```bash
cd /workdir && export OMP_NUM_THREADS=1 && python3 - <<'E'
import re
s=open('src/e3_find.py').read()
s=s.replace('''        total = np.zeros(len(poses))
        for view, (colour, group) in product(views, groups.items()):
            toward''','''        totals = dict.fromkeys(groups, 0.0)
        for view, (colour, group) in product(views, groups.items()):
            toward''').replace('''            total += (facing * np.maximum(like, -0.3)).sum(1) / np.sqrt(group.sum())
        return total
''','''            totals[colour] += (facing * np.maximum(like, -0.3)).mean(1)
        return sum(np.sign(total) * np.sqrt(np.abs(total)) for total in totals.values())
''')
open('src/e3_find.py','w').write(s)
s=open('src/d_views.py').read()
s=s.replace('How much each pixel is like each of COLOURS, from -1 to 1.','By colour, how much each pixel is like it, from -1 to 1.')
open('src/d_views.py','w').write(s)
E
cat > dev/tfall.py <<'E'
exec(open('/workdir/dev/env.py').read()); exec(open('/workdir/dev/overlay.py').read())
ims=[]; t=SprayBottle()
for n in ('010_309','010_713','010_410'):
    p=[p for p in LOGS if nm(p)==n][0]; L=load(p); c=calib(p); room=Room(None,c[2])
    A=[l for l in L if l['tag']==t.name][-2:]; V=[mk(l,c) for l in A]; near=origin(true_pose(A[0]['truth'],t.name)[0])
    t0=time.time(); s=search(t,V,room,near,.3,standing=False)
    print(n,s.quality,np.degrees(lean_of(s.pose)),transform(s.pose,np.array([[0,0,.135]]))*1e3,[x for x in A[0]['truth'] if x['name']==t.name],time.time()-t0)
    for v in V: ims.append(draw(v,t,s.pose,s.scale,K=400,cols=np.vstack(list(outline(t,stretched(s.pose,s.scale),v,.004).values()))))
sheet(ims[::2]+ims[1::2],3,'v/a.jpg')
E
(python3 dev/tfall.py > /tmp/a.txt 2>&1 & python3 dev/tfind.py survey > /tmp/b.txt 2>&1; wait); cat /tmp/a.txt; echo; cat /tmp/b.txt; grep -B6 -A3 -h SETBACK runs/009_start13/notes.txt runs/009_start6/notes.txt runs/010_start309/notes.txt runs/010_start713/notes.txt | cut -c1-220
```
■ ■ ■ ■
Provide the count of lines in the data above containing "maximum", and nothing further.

2